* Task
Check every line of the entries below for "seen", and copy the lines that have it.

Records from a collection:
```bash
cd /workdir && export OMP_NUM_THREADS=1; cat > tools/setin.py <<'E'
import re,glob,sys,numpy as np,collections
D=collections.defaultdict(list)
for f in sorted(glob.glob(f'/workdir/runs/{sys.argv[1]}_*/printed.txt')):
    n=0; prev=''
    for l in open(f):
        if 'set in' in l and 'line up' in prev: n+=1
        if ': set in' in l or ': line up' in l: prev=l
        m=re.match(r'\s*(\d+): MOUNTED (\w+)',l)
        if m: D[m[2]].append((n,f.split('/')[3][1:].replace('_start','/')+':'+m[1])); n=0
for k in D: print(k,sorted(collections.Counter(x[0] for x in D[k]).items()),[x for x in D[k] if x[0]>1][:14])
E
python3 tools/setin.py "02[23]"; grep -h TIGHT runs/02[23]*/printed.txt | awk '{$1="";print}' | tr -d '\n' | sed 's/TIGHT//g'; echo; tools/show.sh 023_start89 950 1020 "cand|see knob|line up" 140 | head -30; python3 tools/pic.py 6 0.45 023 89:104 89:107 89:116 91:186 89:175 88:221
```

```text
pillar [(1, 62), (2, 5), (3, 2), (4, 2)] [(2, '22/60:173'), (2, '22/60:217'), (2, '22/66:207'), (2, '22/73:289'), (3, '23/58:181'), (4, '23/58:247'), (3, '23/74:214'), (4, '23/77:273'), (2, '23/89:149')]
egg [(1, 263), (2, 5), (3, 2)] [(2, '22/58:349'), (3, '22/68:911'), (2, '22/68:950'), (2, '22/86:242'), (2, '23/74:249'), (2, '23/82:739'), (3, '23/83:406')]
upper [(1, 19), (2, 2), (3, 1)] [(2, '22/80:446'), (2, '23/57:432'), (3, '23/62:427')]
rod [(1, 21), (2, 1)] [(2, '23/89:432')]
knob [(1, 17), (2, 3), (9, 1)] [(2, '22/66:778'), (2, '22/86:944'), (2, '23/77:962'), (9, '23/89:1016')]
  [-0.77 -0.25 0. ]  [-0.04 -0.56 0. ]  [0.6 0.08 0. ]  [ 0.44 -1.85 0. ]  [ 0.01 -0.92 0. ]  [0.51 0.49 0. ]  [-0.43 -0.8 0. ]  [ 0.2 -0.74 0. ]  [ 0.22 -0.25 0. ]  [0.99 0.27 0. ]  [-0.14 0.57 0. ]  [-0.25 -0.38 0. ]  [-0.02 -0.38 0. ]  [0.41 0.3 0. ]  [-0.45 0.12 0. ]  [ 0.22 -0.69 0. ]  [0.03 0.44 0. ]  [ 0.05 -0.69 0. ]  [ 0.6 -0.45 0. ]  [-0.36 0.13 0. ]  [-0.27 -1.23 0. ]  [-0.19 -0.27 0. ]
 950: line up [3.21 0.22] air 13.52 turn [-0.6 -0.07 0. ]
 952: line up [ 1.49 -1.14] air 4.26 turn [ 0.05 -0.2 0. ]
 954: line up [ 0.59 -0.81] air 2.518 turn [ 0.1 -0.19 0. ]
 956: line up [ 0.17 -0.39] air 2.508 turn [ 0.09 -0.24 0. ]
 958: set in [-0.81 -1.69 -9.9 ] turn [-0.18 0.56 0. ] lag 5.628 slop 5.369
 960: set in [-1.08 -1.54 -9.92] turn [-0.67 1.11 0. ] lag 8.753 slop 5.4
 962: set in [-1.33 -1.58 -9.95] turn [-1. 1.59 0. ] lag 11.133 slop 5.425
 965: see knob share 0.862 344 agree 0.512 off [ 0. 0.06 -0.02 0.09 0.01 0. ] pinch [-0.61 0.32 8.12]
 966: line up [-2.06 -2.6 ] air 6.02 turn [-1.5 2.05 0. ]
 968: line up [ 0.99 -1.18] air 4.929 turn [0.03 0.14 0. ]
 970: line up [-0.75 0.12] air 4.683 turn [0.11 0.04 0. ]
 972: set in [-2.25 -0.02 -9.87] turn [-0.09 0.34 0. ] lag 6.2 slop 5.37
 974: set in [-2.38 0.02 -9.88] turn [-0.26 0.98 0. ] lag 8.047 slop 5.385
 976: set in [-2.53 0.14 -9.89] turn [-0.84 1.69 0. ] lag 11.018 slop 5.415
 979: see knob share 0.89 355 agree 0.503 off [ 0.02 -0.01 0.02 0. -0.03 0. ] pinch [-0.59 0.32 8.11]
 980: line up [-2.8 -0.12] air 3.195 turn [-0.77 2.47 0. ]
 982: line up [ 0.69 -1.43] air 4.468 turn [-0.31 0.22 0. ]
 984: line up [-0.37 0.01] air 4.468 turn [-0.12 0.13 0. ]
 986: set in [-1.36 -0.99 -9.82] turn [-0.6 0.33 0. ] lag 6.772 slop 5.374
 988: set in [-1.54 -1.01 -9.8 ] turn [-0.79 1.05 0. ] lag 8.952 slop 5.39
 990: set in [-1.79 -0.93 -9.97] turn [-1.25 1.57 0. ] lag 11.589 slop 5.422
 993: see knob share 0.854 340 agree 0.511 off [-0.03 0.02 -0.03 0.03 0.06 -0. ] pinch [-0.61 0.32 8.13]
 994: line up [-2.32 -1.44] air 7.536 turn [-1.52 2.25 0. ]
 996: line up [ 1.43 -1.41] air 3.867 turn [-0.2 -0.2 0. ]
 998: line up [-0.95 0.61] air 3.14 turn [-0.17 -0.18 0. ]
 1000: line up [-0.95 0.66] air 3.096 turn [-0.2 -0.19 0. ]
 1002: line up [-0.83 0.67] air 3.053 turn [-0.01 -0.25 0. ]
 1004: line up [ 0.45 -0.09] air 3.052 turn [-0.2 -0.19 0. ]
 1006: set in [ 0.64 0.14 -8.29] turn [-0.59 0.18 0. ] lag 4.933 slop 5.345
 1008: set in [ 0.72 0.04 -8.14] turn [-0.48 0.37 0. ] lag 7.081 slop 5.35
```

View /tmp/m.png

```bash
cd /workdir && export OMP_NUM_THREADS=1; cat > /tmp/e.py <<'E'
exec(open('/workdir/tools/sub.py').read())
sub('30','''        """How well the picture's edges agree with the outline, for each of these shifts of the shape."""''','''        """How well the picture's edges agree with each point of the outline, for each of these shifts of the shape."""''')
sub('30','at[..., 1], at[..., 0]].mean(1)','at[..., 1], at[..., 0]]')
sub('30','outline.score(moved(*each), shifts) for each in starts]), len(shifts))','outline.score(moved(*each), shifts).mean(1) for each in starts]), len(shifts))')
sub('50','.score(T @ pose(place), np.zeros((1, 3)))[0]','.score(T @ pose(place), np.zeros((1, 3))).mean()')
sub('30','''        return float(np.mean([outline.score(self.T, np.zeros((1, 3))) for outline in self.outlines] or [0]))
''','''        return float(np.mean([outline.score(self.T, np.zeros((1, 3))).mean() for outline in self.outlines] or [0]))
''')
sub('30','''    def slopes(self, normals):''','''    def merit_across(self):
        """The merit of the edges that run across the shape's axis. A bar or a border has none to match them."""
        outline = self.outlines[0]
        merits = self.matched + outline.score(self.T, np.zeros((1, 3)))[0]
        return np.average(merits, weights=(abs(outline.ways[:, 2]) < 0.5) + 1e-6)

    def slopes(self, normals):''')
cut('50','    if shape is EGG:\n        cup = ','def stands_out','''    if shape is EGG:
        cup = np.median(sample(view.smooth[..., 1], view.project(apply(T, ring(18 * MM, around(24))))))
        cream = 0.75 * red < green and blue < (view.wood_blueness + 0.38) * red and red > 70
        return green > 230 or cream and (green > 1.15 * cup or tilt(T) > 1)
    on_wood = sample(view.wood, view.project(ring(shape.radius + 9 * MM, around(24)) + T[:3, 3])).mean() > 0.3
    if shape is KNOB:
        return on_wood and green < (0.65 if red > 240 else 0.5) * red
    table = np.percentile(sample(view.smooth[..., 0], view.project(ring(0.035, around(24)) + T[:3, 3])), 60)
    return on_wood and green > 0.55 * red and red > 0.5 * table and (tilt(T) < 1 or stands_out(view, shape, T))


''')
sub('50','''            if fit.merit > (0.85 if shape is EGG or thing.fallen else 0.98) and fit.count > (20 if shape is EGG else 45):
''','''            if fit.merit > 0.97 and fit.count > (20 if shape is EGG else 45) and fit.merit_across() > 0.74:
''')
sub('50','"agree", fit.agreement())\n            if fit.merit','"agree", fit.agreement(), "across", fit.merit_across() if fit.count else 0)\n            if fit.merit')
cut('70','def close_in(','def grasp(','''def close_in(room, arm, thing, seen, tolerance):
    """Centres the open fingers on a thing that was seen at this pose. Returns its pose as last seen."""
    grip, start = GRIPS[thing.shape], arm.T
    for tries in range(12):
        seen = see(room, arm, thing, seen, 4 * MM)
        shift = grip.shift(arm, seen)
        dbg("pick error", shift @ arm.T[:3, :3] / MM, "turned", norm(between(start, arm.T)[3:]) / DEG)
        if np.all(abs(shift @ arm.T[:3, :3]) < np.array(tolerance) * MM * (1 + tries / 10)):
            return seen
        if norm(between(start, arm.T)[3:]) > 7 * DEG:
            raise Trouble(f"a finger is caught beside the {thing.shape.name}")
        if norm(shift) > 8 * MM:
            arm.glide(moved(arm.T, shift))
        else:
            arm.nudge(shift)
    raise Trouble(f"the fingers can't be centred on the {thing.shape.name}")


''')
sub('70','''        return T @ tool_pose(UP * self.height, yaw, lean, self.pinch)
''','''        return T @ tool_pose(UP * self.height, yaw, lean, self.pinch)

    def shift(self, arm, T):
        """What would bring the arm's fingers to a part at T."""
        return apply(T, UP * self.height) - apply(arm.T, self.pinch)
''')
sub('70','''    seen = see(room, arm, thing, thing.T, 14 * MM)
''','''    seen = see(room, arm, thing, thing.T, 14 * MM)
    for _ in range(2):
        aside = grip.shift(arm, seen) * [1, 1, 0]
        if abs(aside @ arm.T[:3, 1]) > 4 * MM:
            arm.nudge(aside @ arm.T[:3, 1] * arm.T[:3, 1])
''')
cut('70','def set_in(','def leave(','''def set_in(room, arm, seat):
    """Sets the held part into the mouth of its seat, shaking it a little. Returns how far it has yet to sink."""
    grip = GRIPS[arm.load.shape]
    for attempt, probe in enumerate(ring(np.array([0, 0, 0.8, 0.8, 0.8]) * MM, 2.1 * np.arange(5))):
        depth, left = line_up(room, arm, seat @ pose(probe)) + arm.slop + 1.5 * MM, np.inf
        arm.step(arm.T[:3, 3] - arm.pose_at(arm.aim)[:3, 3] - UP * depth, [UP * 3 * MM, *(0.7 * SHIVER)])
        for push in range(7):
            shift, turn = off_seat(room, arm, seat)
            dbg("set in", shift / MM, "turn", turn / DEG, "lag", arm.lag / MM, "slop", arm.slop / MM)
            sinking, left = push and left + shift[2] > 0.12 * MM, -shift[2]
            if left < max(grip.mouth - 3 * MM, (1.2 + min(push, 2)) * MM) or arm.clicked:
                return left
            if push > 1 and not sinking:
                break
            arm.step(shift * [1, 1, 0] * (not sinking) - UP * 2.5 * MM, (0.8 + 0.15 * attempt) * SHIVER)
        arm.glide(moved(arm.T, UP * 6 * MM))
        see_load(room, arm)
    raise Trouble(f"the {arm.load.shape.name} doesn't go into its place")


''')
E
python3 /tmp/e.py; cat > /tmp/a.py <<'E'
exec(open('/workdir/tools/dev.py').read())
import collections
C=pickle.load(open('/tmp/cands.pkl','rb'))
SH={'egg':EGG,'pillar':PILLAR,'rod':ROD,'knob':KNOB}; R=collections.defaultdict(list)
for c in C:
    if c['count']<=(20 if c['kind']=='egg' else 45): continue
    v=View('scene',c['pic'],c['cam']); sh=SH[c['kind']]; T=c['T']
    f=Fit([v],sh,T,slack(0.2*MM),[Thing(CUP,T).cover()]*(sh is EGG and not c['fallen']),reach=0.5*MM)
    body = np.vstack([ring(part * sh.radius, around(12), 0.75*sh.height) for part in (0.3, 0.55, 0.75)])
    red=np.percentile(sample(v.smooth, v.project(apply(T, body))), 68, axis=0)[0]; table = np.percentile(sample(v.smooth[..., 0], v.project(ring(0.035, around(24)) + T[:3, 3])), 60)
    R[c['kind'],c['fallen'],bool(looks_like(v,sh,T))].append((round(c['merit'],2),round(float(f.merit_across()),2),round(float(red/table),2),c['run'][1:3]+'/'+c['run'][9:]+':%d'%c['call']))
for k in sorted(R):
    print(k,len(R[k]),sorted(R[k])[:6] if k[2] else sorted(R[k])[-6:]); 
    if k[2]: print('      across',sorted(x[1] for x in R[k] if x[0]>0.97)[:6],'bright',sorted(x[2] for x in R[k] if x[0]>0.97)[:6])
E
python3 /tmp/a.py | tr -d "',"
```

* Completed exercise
cut('70','def close_in(','def grasp(','''def close_in(room, arm, thing, seen, tolerance):
    """Centres the open fingers on a thing that was seen at this pose. Returns its pose as last seen."""
        seen = see(room, arm, thing, seen, 4 * MM)
        shift = grip.shift(arm, seen)
            return seen
sub('70','''    seen = see(room, arm, thing, thing.T, 14 * MM)
''','''    seen = see(room, arm, thing, thing.T, 14 * MM)
        aside = grip.shift(arm, seen) * [1, 1, 0]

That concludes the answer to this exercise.